Ketika Bimo memutuskan pergi, sesuatu yang menarik mencuri perhatiannya. Meninggalkan Mobilnya dan berlari dengan perasaan panik. "OM!" Pekik Bimo dengan nafas tersengal, mendekati sekelompok lelaki. Orang yang Bimo panggil 'Om' terlihat kaget dengan kedatangannya. Bimo mendorong orang-orang yang menghalangi jalannya untuk mendekati perempuan yang sudah tergeletak tidak sadarkan diri di tanah. Bimo mengeraskan rahangnya, jika saja lelaki itu tidak ada hubungannya dengan Alex, mungkin Bimo sudah menghancurkan wajahnya.

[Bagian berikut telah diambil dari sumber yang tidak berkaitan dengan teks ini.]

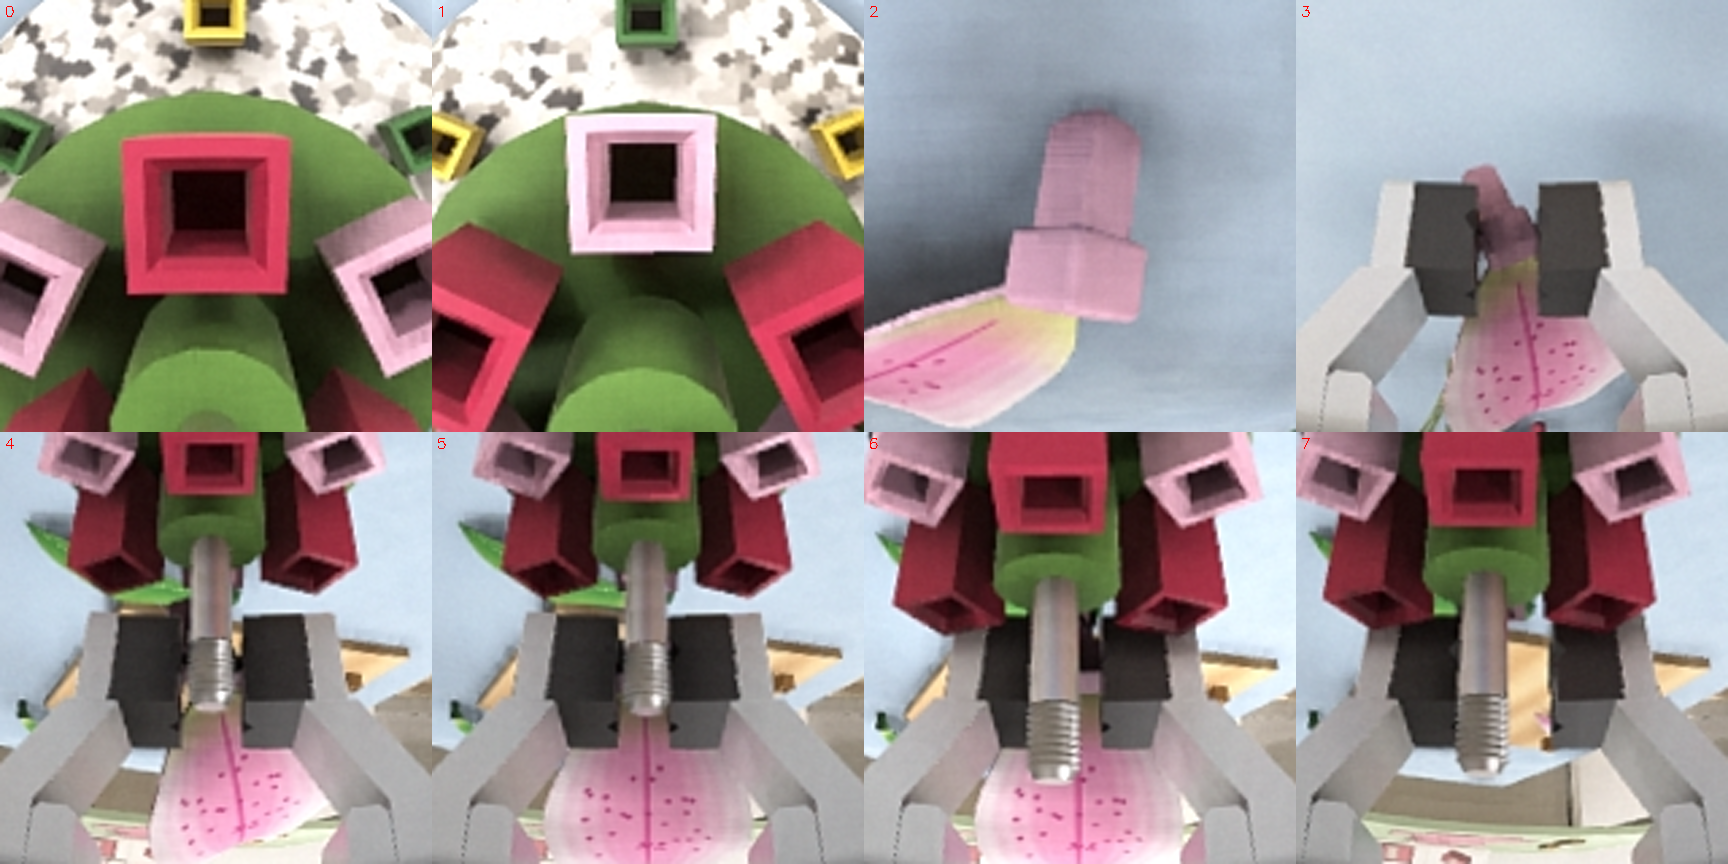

"Bimo? Kamu, kenapa bisa disini?"

Bimo mengepalkan tangannya. "Anggap saja aku tidak melihatnya, Om bisa pergi sekarang." Kalimat dingin Bimo berhasil mengusir Danang. Tatapan tajam Bimo tidak lepas sampai mobil sedan itu menghilang dari pandangannya. "Ngel? Angel? Shit!" Bimo membawa Angel pergi.

-

Suara desahan kecil keluar dari bibirnya. Gerakan yang perlahan lambat semakin cepat. Matanya yang terpejam berusaha untuk terbuka. Kedua tangannya
mengepal kuat saat titik yang ia inginkan akan segera datang. Tubuhnya semakin menggeliat tidak tertahan. Rasa panas dan tangan lincah itu menggelitik seluruh tubuhnya yang bertelanjang dada. Dinginnya AC begitu terasa di kulitnya Bergetar saat ada tangan menyentuh seluruh tubuhnya.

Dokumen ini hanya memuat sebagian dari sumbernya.